The "Vantage" first appeared in the sales brochures of January 1951, in the guise of a more powerful engine option for the DB mk II ( as the DB2 was first known). For over 38 years the origin of the name had remained obscure until a chance meeting at Aston Martin Lagonda in 1997.     A tour of the works had been organised by a young Mr. Robertson for himself and his father, an ex-Aston employee from the Feltham days. As it transpired Robertson Sr. had in fact penned the "Vantage" moniker.  Alan Robertson, newly arrived from the David Brown parent company in Huddersfield, shared an office with John Wyer at Feltham, both having arrived at the same time in early 1950. 

DB2 Vantage

The first: db2 Vantage LML/50/19

  The name "Vantage" was chosen after leafing through a thesaurus looking for suitable tags for higher performance variants of the then current model, the DB Mk II.  Offering 125bhp, versus 105 bhp for the standard engine, Vantage represented the tuned state for Aston Martin's fine handcrafted automobiles and was easily distinguished by a "V" in the engine number and obviously higher levels of performance.
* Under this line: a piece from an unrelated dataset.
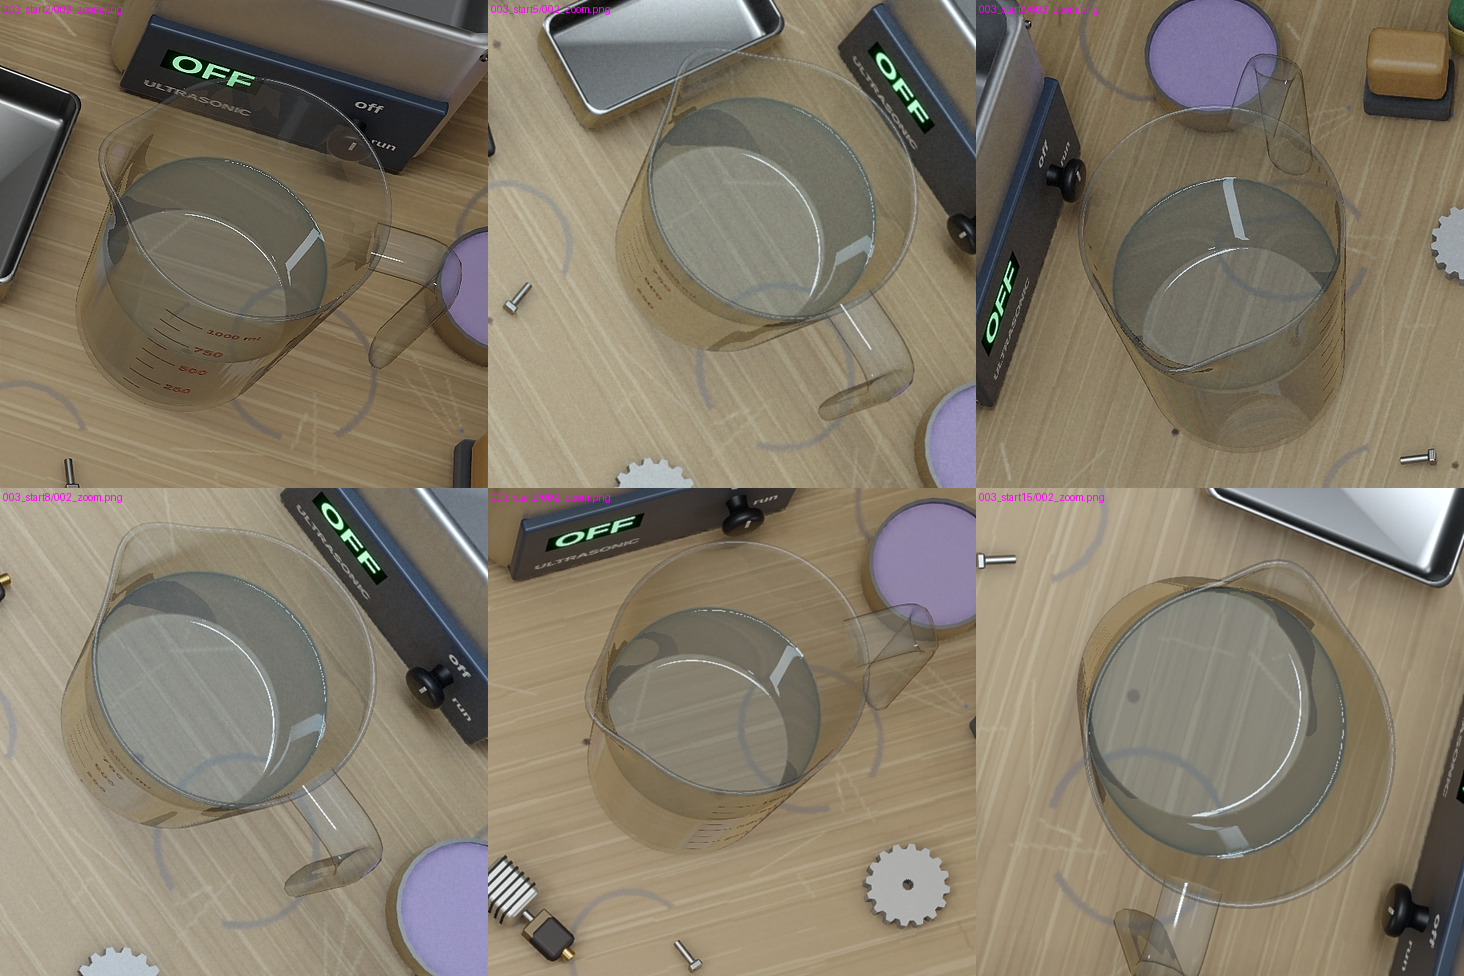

Interest in marketing the name had waned by 1953 when the Vantage engine became standard issue on the DB2/4, with no mention of it appearing in sales information, the "V" in the engine number the only indication.  It wasn't until early 1962 that the Vantage name appeared once again in Aston's marketing literature.

DB4 Vantage

db4 Vantage DB4/983/R

  For the first time "Vantage" appeared as a distinct model name in the form of the DB4 Vantage. The Series IV DB4 was the recipient of the name; however, it represented more than just an uprated engine specification.     Visually it was distinguished from the standard car by a restyled front-end with sloping faired-in headlights.  Until the advent of the V8 Vantage in 1977, these were the only Vantage models to carry body modifications distinct from the standard car.

DB5 Vantage

db5 Vantage

  Subsequent Aston Martins models of all body styles were offered with the Vantage engine option. The difference between these and the standard car was only the state of engine tune, offering approximately 10% more horsepower.  From the DB5 of September 1964 onwards, through DB6, DB6 MKII and DBS these tuned models carried Vantage badges affixed to the side air intakes behind the front wheels, outwardly distinguishing them from their lesser brethren. Upon closer inspection the suffix /V can also be found in the engine number.

DB6 Vantage

db6 mk2 Vantage

  The classic, single-headlight AM V8 saloon (no longer a 'DB', the company's post-war savior David Brown having sold the company in February 1972) appeared in May of 1972 and alongside it the AM Vantage, a tuned six cylinder car rather than a Vantage version of the V8.  It represented a departure from custom as Vantage was usually reserved for the tuned version of the standard production series of car. This was unusual in the fact that no standard six cylinder car was available.  It was to be another five years - and after another change of ownership - before the first V8 Vantage joined the range.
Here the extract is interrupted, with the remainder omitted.